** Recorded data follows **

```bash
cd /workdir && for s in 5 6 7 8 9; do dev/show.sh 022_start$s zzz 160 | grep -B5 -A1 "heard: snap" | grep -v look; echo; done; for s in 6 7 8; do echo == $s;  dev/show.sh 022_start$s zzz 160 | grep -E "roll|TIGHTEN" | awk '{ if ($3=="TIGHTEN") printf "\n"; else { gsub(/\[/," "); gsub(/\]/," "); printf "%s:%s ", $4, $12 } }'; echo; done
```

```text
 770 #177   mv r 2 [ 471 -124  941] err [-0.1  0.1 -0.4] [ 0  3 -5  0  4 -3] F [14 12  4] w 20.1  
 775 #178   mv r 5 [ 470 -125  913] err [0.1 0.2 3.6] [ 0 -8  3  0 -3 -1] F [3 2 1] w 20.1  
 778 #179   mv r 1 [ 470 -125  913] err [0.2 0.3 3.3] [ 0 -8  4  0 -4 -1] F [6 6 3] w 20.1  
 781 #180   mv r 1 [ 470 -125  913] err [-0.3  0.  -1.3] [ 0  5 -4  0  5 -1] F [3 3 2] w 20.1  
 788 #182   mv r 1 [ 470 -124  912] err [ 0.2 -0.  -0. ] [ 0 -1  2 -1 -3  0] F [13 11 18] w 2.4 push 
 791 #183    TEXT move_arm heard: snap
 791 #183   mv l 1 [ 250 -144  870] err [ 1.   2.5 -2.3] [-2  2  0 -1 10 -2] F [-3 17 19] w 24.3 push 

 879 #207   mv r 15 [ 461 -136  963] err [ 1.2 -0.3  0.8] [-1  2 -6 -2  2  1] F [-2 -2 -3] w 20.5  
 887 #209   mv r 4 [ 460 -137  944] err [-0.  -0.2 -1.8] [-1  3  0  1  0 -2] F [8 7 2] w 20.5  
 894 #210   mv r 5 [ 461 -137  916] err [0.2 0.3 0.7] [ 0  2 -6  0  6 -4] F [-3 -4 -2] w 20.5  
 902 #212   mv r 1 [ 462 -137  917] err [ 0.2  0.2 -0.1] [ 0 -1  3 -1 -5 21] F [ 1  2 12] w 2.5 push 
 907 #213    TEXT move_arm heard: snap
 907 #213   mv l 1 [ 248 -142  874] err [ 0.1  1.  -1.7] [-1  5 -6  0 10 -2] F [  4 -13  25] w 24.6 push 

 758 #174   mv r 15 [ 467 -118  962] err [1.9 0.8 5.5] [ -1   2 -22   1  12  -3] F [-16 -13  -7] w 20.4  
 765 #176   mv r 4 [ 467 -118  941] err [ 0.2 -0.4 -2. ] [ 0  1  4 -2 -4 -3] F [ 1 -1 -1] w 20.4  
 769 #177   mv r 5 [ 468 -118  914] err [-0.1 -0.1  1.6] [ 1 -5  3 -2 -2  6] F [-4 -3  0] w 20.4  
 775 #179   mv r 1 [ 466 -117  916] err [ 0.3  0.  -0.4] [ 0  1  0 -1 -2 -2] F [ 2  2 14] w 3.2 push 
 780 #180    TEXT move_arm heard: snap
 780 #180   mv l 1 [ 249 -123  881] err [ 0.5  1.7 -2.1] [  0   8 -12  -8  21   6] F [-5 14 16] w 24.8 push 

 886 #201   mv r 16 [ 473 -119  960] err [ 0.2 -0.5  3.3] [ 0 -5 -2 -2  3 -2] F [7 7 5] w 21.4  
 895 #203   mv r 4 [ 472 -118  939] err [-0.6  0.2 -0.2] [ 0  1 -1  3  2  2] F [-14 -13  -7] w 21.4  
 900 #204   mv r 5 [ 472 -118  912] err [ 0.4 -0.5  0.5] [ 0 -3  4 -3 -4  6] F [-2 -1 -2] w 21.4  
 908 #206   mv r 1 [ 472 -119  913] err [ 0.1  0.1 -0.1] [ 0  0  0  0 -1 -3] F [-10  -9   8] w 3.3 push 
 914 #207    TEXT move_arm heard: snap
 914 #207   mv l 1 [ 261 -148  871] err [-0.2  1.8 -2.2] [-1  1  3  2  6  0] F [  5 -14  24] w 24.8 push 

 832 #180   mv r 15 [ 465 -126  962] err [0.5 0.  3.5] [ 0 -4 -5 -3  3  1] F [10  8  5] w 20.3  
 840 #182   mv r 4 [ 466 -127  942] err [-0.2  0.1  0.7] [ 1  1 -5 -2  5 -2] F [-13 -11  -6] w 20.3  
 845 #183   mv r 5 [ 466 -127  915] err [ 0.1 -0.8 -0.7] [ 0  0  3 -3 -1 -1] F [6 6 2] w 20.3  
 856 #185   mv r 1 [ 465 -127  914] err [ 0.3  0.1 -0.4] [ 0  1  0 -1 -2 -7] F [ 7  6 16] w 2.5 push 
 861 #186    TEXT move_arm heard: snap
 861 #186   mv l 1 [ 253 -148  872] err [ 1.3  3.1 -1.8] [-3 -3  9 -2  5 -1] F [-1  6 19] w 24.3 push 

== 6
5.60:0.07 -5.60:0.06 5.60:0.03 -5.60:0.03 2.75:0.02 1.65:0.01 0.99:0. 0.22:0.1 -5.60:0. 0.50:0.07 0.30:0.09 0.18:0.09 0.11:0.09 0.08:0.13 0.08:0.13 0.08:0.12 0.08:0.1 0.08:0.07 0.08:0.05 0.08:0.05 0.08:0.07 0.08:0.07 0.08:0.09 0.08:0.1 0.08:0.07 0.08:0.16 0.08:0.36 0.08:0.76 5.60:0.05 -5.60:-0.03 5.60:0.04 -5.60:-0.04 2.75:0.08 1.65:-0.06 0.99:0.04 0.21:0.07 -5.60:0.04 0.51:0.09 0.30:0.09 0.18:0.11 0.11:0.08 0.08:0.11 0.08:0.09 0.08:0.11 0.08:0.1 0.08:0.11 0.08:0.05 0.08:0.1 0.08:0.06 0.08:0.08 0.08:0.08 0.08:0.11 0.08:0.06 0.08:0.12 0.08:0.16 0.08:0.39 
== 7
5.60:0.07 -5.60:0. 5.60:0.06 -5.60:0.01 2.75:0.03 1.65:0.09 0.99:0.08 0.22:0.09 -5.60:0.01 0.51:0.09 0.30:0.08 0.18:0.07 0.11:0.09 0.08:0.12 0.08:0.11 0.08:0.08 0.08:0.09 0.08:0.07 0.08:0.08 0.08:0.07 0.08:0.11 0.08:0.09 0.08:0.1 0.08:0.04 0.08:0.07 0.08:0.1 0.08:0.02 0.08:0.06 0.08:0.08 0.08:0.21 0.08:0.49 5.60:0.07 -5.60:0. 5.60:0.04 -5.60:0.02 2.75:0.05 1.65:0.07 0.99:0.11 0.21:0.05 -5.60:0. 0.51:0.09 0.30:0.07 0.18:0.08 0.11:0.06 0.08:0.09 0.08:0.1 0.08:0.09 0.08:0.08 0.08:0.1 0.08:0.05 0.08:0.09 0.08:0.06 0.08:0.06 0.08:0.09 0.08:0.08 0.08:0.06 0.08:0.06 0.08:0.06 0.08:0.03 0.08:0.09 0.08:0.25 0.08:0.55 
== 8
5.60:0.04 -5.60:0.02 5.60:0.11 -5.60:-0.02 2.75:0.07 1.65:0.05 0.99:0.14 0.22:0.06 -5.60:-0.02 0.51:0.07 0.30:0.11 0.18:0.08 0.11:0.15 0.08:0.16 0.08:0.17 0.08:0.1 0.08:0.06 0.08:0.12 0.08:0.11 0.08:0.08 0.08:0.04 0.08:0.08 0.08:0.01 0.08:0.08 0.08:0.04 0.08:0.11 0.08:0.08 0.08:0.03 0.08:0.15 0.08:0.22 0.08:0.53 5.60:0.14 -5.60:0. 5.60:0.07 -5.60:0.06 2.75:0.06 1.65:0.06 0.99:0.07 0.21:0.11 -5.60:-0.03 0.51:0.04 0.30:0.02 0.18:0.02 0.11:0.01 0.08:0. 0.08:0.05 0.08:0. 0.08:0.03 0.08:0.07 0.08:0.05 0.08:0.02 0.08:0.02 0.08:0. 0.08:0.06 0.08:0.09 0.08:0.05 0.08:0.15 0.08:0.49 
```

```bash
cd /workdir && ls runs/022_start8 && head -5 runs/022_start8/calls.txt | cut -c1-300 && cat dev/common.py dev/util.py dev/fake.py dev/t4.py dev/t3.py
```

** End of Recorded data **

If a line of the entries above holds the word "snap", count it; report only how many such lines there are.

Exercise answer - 6